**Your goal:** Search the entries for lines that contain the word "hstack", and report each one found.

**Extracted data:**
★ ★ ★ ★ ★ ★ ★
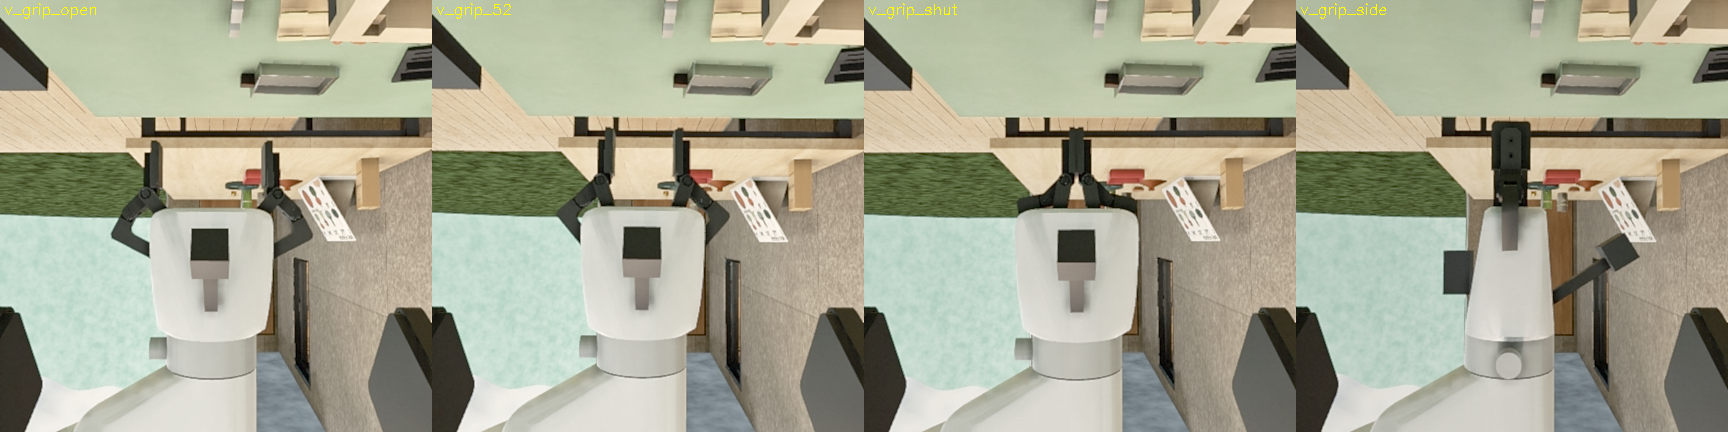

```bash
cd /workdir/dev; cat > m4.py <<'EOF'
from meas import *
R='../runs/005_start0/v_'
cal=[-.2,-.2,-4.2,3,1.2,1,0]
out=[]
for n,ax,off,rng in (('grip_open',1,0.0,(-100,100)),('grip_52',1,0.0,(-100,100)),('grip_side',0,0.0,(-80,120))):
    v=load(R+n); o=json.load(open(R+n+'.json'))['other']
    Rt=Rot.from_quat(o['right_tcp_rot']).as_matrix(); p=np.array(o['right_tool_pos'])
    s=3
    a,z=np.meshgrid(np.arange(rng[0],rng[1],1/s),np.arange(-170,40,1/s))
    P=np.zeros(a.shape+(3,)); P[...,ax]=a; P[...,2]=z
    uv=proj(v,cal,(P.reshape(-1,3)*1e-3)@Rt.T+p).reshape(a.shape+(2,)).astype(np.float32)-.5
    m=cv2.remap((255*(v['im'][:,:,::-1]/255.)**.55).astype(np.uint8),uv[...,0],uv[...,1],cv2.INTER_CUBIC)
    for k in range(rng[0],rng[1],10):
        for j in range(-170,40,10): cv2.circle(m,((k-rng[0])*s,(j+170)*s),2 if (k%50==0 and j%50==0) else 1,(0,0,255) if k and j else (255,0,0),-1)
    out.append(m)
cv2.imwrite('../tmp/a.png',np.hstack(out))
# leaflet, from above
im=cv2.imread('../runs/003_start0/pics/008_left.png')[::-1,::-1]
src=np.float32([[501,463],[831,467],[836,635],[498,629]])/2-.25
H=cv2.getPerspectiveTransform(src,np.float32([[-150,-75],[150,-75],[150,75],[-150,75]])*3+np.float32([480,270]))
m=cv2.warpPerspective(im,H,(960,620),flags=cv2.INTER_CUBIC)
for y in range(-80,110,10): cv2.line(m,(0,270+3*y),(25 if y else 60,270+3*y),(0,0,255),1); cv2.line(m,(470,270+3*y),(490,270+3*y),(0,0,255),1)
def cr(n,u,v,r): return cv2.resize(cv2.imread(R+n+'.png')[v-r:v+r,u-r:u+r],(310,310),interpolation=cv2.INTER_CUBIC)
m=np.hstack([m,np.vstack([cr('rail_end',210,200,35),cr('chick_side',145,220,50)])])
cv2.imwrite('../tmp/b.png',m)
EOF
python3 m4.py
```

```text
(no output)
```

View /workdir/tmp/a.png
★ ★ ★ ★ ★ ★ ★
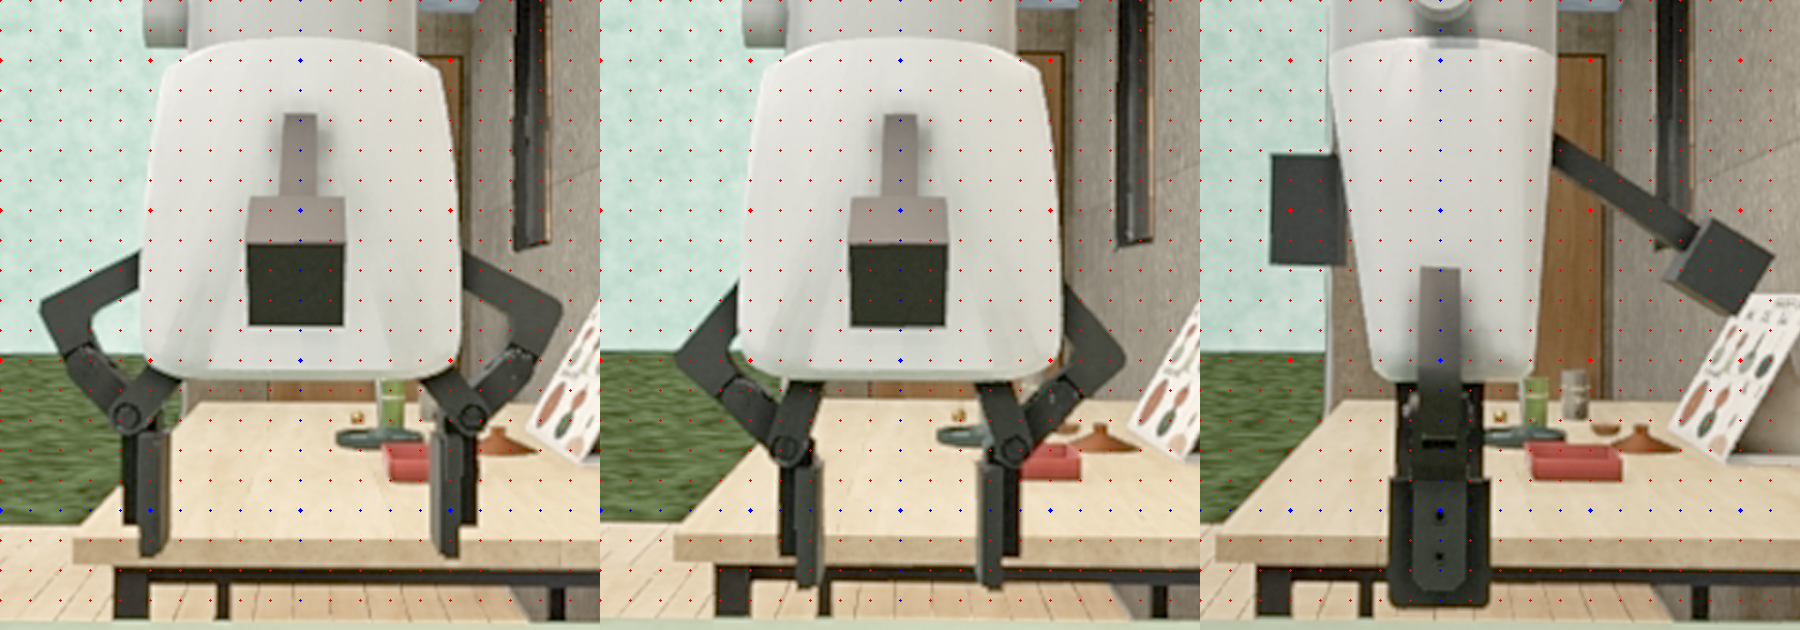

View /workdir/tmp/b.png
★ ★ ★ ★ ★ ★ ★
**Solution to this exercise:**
cv2.imwrite('../tmp/a.png',np.hstack(out))
m=np.hstack([m,np.vstack([cr('rail_end',210,200,35),cr('chick_side',145,220,50)])])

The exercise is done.